In 1995, Toshi returned to the academia after 12 years career in power generation industry with the Mitsubishi Heavy Industries, LTD. He has developed many low-pressure steam turbine blades in early days as a design engineer and directed development projects such as Single-Casing Reheat Steam Turbine (SRT), large capacity high temperature intercept-valve (ICV) as a senior design engineer. Besides these daily jobs, he has directed many trouble-shooting researches and led them to success. In these urgent trouble-shooting researches, he found out that the critical data or theories were lacking to explain curious phenomena encountered in these troubles. He also became interested in the limits of the theory to explain critical phenomena encountered in these troubles.

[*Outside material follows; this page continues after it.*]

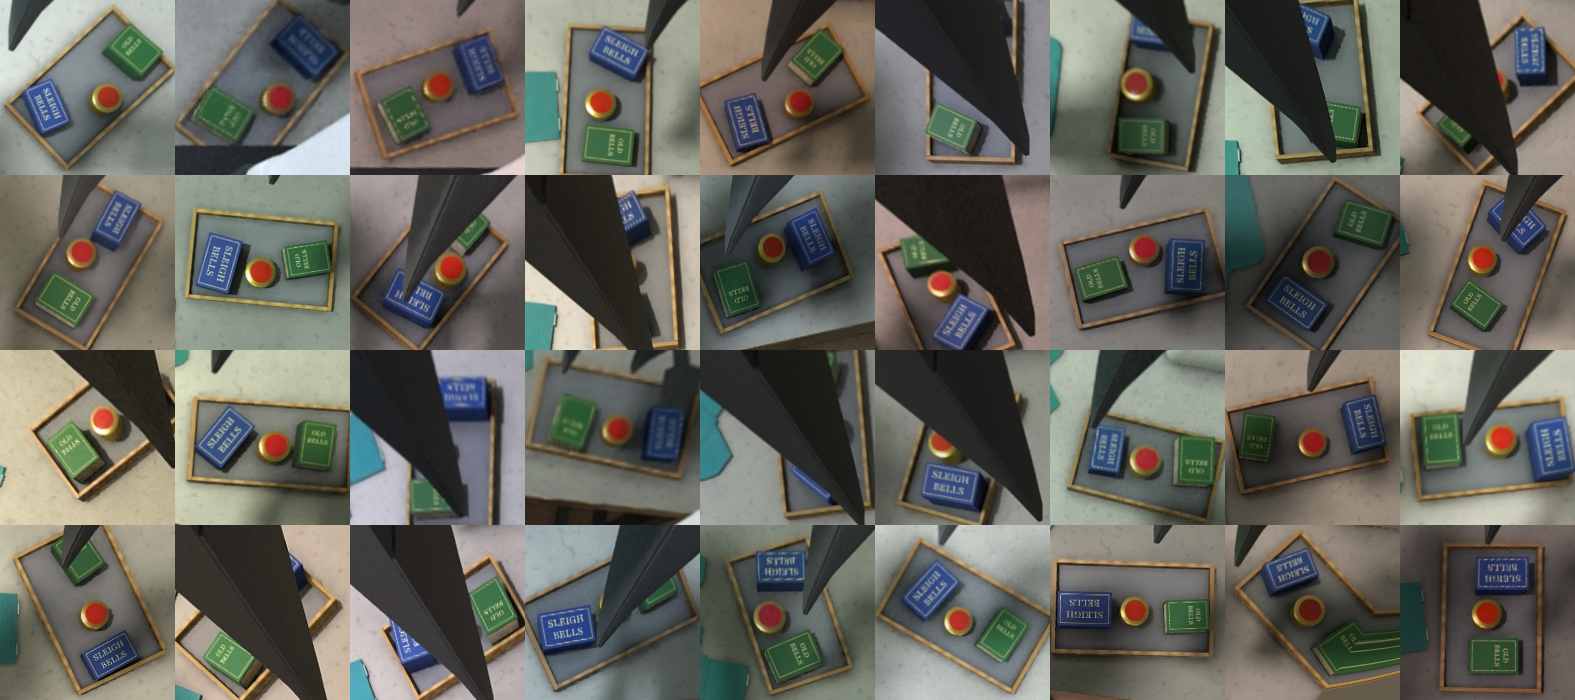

So when Toshi decided to go back doctoral course in 1995, he chose 'fatigue crack arrest phenomena under thermal stresses' as his Ph. D. thesis, which he got interested in one of the trouble-shooting projects and tried to explain the phenomena theoretically as possible. He got his Ph. D in 1997 after he derived a closed form stress intensity factor (SIF) for a inner-surface circumferential crack in a thin-walled cylinder subjected to thermal stress and succeeded to explain those cracks will always show crack arrest 'tendency (at least)' through the characteristics of the SIF. He is now trying to verify by experiments whether the crack under cyclic thermal stress will actually arrest or not. In addition, he has started to work on explaining the crack arrest phenomena itself, more elaborately.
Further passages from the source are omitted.